FIG. 3.

BAF binds directly to p55 Gag. (A) Blot overlay assay. Purified p55 protein (125, 250, and 500 ng), RT (250, 500, and 1,000 ng) and IN (250, 500, and 1,000 ng) proteins (prot.) were resolved by SDS-PAGE, transferred to filters, and probed with ³⁵S-labeled BAF. The autoradiograph is shown. (B) In vitro coimmunoprecipitation assay. Recombinant p55 Gag protein (500 ng) was incubated with (+) or without (−) 200 ng of recombinant BAF and then immunoprecipitated using protein A beads with (+) or without (−) antibodies against BAF (BAF Ab). One-tenth of each pellet (P) and 10% of each corresponding supernatant (S) fraction were resolved by SDS-PAGE and immunoblotted with antibodies specific for either BAF or the MA domain of p55 Gag. (C) Binding affinity.
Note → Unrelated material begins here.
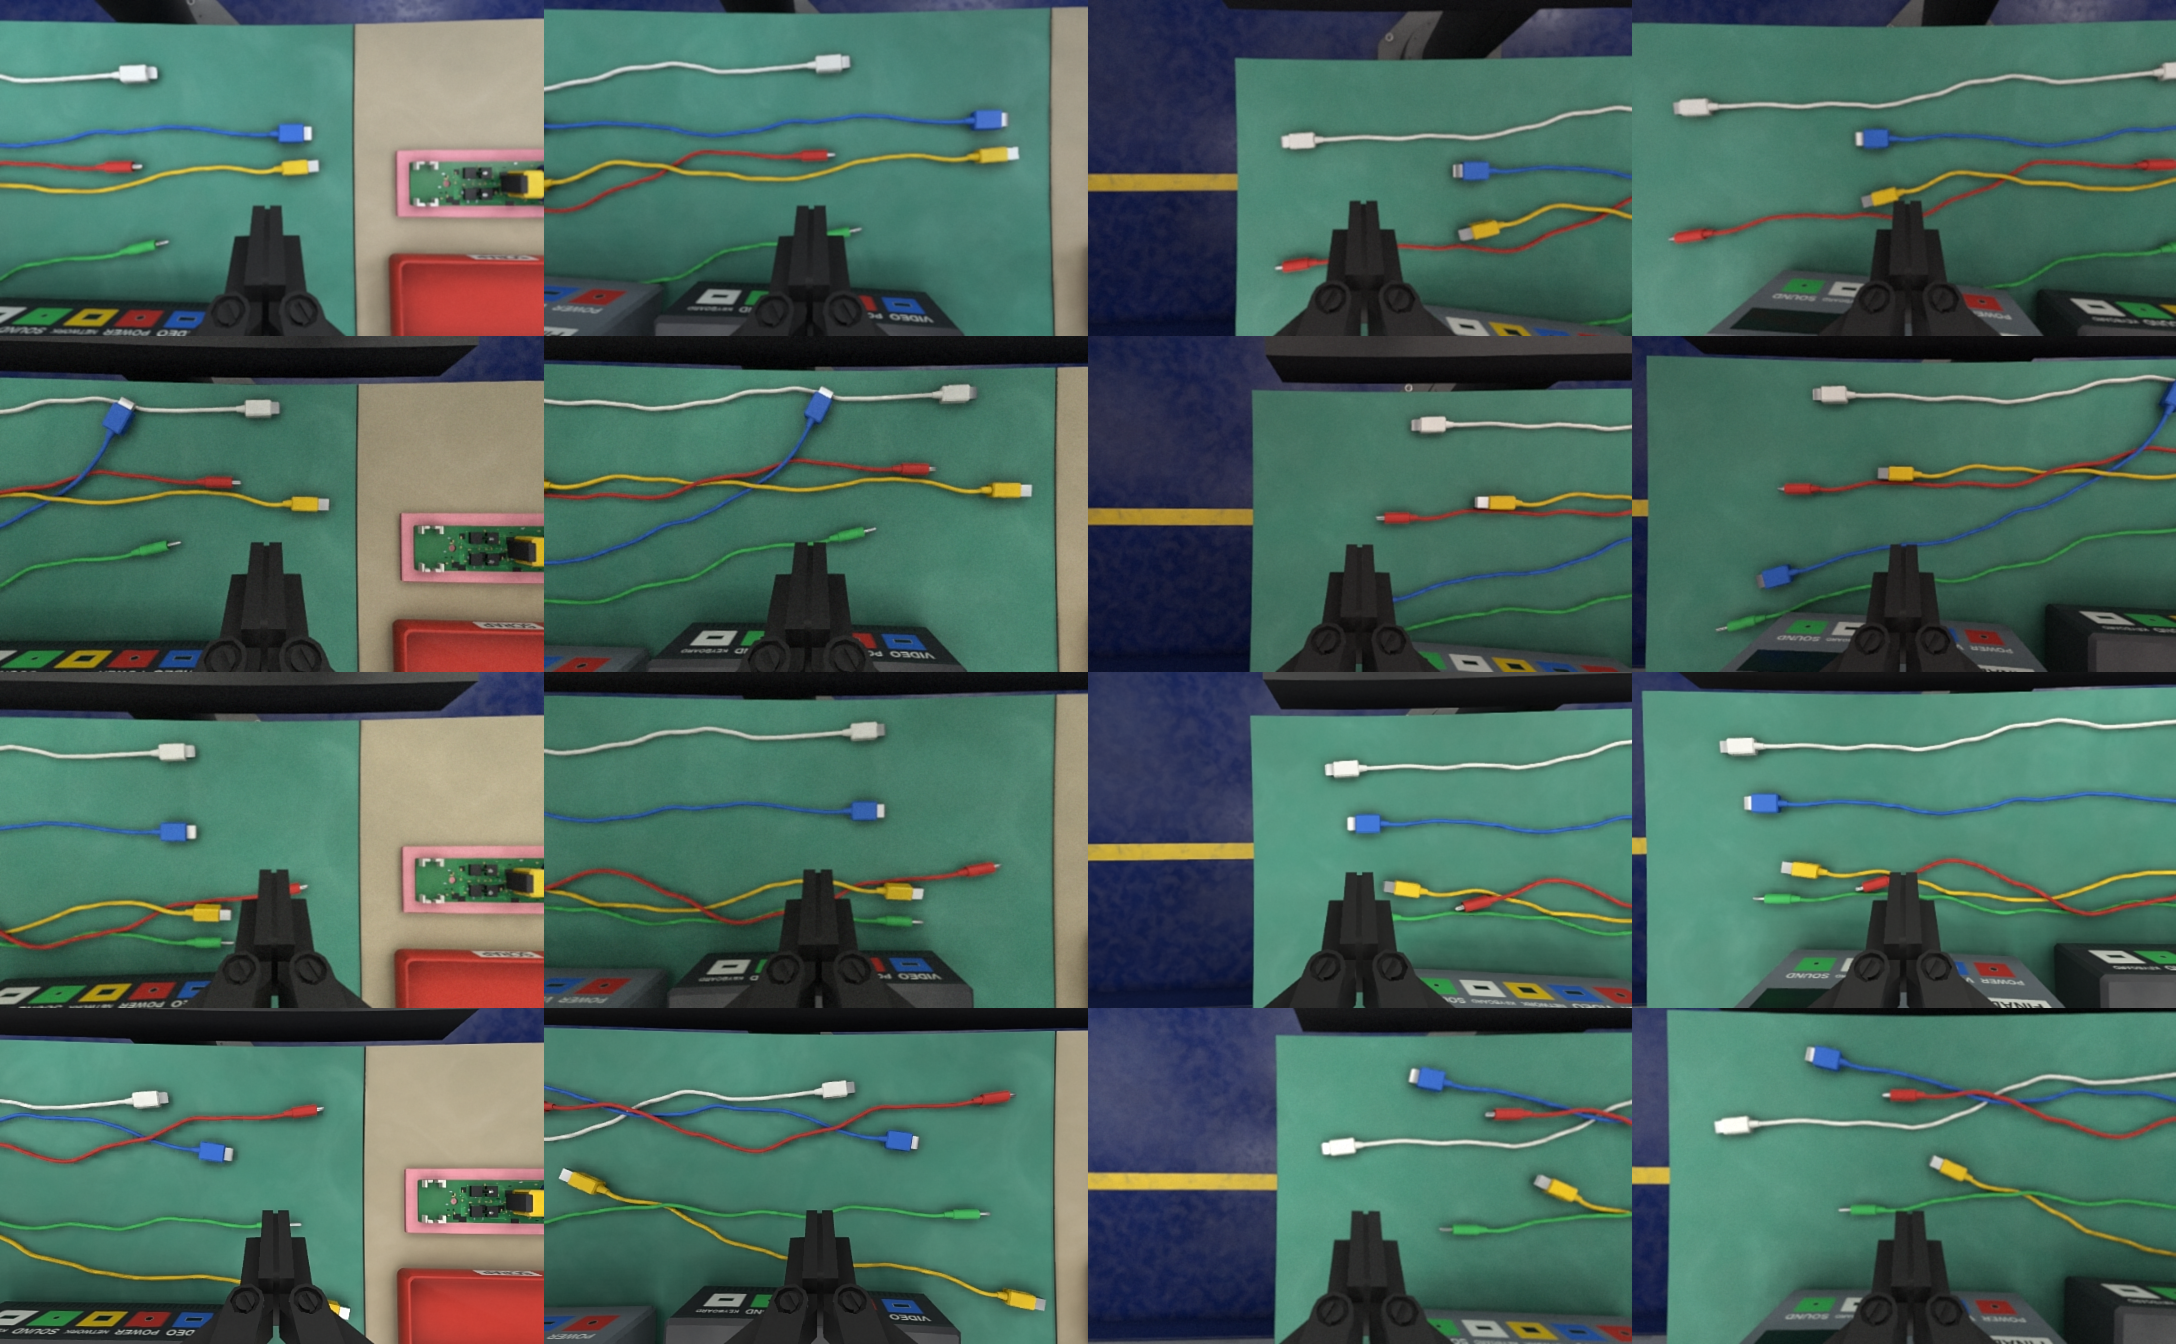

The affinity of BAF for p55 Gag was determined in microtiter well assays. Increasing concentrations of ³⁵S-labeled BAF were incubated with constant amounts of recombinant p55 Gag (1.8 pmol) immobilized in microtiter wells. Double-reciprocal plots (not shown) were used to determine the affinity constant as described previously (30). (D) Endogenous BAF coimmunoprecipitates with p55 Gag in human (HeLa) cell extract. Full-length Gag (pCiGagPRE) was expressed in HeLa cells, and protein lysates (L) from transfected cells were incubated with protein A beads alone (Protein A) or protein A beads plus antibodies against MA (α-MA Ab). A fraction (15%) of the supernatant (S) and 30% of each immunoprecipitate (P) were resolved by SDS-PAGE and immunoblotted for BAF. Transf., transfected.